Sembari menunggu pesanan datang, kami mengisi obrolan dengan menanyakan kabar masing-masing, yah maklum..sudah hampir seminggu ini kami tidak bertemu, padahal masih satu universitas tapi kesibukan kuliah dan amanah dakwah membuat kami hanya sempat bersilaturahmi dengan menggunakan faslitas SMS. Tak lama akhirnya pesanan kami datang, tanpa pikir panjang kami langsung melahap makanan favorit kami sejak awal kuliah itu.
Wan, menurutmu aku sudah pantas ga sih kalo menikah dalam waktu dekat ini?” Tanya Farid, nama temanku itu. Pertanyaan Farid hampir membuatku mengeluarkan isi makanan dari mulutku, jelas saja wong aku kaget ga ada angin ga ada hujan, seorang Farid bertanya tentang kepantasannya menikah sekarang? Farid segera mengambilkan air minum dan menyerahkannya padaku, pasti lucu sekali raut wajahku saat ini. Setelah hampir setengah gelas air kuminum, aku sudah merasa lega dan mencoba kembali fokus pada pertanyaan Farid.
antum mau menikah sekarang akhi? Siapa gadis yang rela dinikahi sama antum”? tanyaku sambil bercanda.
sembarangan antum ini, justru wanita yang bakal nikah sama aku itu akan sangat beruntung karena diperistri oleh ikhwan seganteng dan secerdas aku tau” jawab Farid dengan ekpresi wajah seolah membanggakan diri. Tawa kami lepas seketika, tak lama aku kembali mencoba memastikan bahwa pertanyaan Farid tentang pernikahan tadi benar-benar serius atau tidak.
antum serius nih mau nikah sekarang? Udah siap lahir bathin belum?” tanyaku lagi, kali ini dengan nada yang serius. Bagiku pernikahan seuatu yang tidak boleh digampang-gampangkan.
Insya Allah siap Wan, kan kuliahku tinggal 2 semester lagi, aku juga sudah punya sumber penghasilan, yah kecil sih tapi lumayan lah, setidaknya istriku nanti tidak akan kelaparan, apalagi yang aku tunggu? Bukankah kata Rasulullah, jika seorang pemuda sudah punya persiapan matang untuk menikah, tidak perlu harus menunda-nunda pernikahan kan?” jawab Farid, kulirik wajah Farid, mencoba melihat sisi kegokilannya, tapi nihil…sepertinya Farid kali ini benar-benar serius dengan pernyataannya.
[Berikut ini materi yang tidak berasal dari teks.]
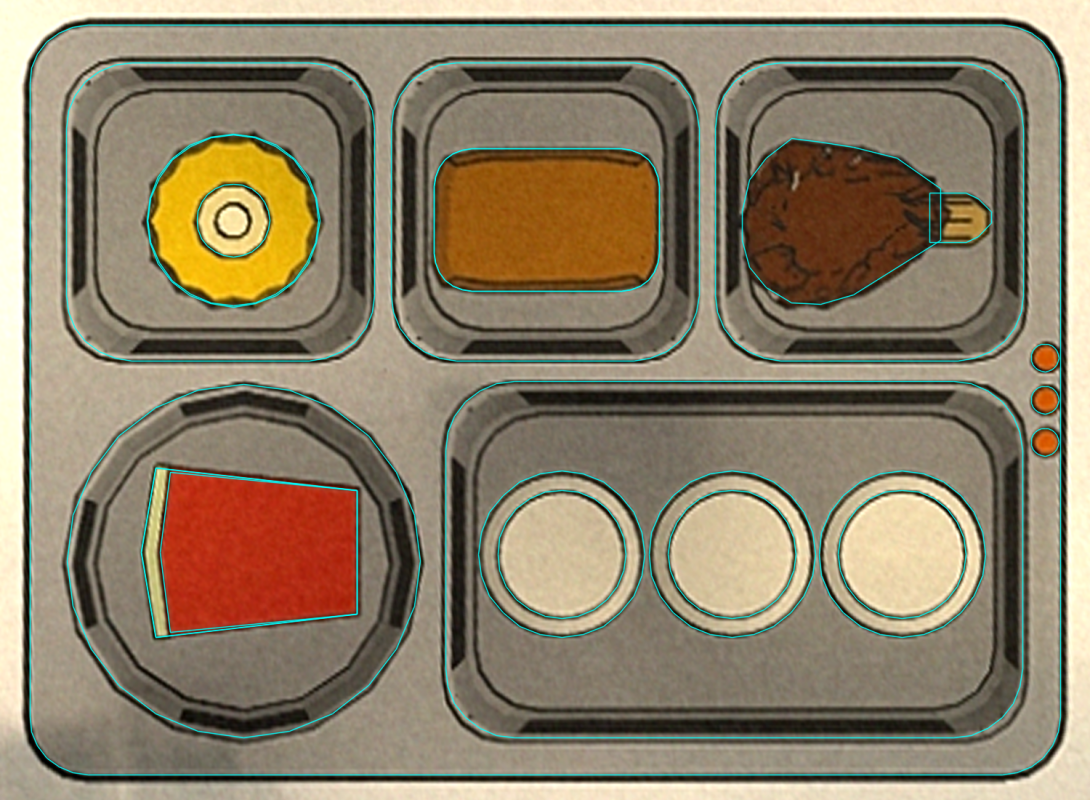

Murabbi antum sudah tahu? Terus sudah punya calon?” pertanyaanku seperti seorang polisi yang menginterogasi pelaku kriminal.
belum sih, tapi Insya Allah dalam waktu dekat ini, kalau calon…Insya Allah juga sudah, tapi wallahualam calonku itu mau menerima pinanganku atau tidak, tapi aku berusaha ikhtiar. Sekarang tinggal komunikasi dengan orang tua, semoga saja mereka mau menerima keputusanku ini” jawab Farid lagi dengan penuh keyakinan.
Pikiranku segera bermain, siapa kira-kira sosok muslimah yang akan dijadikan calon pendamping hidup seorang Farid, ikhwan yang sejak SMA sudah aktif menjadi penggiat dakwah keislaman di sekolah, sampai kuliah pun amanahnya semakin banyak dan strategis. Farid..sosok sahabat dan saudara yang luar biasa bagiku, dari ketulusannya aku akhirnya memutuskan untuk mengubah seluruh sisi kehidupanku dengan prinsip-prinsip keislaman yang benar. Jika sekarang Farid mau menikah, pastilah calon pendampingnya juga sosok yang tidak biasa, minimal juga seorang aktivis dakwah yang mempunyai mobilitas yang tinggi seperti dirinya.
boleh tau ga’ siapa calonmu itu akh?” aku memberanikan diri bertanya pada Farid, rupanya saat pikiranku melanglang buana, Farid sudah menyelesaikan makan siomay-nya. Dasar…!!
afwan akh, kali ini aku belum bisa ngasih tahu siapa dia, yang pasti dia juga aktivis seperti aku dong, Insya Allah dia akan menjadi pendamping terbaikku dunia dan akhirat” jawab Farid lagi.
nanti setelah aku ngomong sama Murabbi, aku mau rutin sholat istikharah, biar lebih mantap” tambah Farid sambil membersihkan sisa-sisa makanan dimulutnya.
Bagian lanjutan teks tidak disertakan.